I feel there has been a hangover from the Arts and Crafts movement which has unnecessarily demonised all but small scale workshop production. Many folk in the crafts and perhaps society as a whole look down upon any factory production often with little knowledge of what goes on inside.  My experience is that within the crafts industries there are many highly skilled artisans that deserve as much attention and recognition as the rural crafts or designer makers. In many ways they are less tainted by the inevitable intrusion of ego and personality of the current art craft world, here are the true humble artisans that Ruskin, Morris, Yanagi and Leach admired working in the industry that they apparently disliked.
The worst horrors of Victorian industrialisation needed addressing but whilst we have made great steps in looking after the health and safety of factory workers we have taken little interest in the question of whether their work is fulfilling and meaningful.  It seems to me that meaningful work comes from developing a skill, having responsibility and autonomy in our workplace, and having recognition for the difficult skills and techniques we master and good work we do.

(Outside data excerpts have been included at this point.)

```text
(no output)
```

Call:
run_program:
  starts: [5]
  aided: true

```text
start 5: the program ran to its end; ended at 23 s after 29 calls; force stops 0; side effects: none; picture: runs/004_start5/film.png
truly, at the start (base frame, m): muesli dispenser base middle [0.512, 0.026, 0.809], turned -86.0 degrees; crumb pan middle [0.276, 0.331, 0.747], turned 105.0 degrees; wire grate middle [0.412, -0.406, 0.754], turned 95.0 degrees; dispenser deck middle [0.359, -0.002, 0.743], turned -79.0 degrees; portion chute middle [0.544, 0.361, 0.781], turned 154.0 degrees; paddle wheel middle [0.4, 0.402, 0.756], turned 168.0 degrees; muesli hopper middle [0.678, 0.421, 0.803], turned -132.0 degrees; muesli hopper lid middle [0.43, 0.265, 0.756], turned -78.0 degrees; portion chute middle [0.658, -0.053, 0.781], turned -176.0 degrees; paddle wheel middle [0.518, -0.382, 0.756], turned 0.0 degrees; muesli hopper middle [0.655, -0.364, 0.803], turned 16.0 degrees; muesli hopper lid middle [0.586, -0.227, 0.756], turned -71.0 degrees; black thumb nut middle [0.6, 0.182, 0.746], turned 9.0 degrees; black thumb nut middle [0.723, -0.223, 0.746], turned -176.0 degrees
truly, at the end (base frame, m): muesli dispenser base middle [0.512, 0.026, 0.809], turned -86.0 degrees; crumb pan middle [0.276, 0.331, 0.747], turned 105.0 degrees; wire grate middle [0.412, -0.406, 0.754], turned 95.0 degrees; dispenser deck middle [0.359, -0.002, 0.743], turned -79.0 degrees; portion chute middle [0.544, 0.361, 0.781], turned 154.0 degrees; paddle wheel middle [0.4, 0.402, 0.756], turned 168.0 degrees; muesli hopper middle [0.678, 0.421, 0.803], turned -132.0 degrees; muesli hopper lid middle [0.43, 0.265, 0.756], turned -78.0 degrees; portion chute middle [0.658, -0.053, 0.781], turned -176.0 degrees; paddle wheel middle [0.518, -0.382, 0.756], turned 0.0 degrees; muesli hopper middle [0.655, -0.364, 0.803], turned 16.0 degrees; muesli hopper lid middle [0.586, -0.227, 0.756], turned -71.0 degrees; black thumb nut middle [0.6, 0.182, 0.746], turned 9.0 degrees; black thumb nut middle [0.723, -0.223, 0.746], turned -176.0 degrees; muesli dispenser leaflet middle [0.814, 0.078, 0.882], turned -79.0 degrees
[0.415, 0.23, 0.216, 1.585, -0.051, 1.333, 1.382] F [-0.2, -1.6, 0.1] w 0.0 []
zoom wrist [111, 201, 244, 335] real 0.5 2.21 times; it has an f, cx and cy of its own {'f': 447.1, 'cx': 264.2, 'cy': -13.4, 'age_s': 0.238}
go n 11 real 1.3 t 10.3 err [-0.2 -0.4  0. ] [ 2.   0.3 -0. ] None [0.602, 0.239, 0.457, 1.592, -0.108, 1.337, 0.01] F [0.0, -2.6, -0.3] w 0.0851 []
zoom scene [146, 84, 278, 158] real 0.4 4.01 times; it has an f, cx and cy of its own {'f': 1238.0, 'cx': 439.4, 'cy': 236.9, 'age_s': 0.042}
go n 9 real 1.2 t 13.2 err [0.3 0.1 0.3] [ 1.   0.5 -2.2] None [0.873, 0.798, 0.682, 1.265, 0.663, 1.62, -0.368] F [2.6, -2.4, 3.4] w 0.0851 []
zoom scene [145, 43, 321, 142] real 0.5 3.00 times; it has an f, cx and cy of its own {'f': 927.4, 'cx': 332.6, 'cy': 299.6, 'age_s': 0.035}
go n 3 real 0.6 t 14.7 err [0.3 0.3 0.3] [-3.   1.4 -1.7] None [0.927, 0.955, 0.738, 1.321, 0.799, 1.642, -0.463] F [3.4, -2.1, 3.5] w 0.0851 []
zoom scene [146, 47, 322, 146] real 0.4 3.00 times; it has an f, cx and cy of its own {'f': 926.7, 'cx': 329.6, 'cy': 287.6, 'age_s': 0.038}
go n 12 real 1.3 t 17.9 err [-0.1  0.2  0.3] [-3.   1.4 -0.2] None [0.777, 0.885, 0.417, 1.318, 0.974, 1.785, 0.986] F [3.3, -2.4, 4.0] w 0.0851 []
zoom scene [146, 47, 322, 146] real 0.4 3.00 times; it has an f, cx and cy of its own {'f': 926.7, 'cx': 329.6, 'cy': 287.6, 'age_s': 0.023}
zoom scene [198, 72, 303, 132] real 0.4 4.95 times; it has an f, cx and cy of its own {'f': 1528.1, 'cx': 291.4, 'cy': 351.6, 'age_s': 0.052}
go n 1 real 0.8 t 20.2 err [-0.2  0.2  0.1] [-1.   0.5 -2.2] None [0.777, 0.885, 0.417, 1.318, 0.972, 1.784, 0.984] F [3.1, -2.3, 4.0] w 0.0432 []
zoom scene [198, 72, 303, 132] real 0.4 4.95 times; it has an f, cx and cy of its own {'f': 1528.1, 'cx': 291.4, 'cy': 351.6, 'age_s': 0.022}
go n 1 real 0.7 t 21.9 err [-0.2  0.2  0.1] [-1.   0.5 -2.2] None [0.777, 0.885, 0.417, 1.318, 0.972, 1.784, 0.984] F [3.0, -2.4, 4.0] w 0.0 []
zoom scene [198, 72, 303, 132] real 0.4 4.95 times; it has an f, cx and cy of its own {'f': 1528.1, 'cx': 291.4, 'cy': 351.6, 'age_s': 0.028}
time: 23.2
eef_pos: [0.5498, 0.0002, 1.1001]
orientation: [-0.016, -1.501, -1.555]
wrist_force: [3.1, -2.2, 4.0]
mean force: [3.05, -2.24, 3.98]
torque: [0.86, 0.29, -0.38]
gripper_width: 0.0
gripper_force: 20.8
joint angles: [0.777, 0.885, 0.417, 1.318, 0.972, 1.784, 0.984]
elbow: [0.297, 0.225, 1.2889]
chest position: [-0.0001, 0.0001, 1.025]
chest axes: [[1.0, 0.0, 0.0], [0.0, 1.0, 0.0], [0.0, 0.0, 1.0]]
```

In society today people are often defined by their consumer choices, where they holiday, their house, their car, their clothes etc. Even amongst craftspeople most of us wear clothes and fill our homes with objects made by industrial processes in the far East. One of the dilemmas of the Arts and Crafts Movement was that it’s products were by and large only accessible to the rich. Morris’s utopian vision was never going to provide all the material objects that society had grown used to and society was not going back to a place with very few material objects. Could there be a middle way, an intermediate technology that could give us a reasonable level of production and material objects that people can afford and also provide wholesome, meaningful, fulfilling, work?
This may sound like a utopian dream but 30 years ago locally sourced artisan produced food was quirky and alternative but today it is mainstream. There is a strong consumer trend involving ethical decisions from organic farming and fair trade clothing to ethical banking and sustainable forestry. In some ways the studio crafts have sidelined these once important questions, though what has been called “the politics of work” was once at the very heart of the crafts. William Morris, Ruskin and the whole Arts and Crafts movement rebelled against industrialisation as dehumanising, proposing a utopian vision harking back to perhaps rose tinted medieval ideals. Today many people express feelings of disconnection from the real world in their work and everyday lives. EF Schumacker argued in “good work” and “small is beautiful” that the level of technology employed is the single most important factor in achieving meaningful work. Perhaps it is time to look again at how we make stuff and see if there are insights which the crafts have to offer contemporary society.
In February 2009 along with friends and associates we set up the Heritage Crafts Association which I chair.  Our vision is of a vibrant future for traditional craft skills which are recognised and sought out in the same way people today search out quality local food producers. We aim to survey the traditional craft sector to find which crafts are most endangered and which are in good health, to share best practice and work toward a vibrant future, and in between times I’ll be in the workshop turning out simple wooden bowls.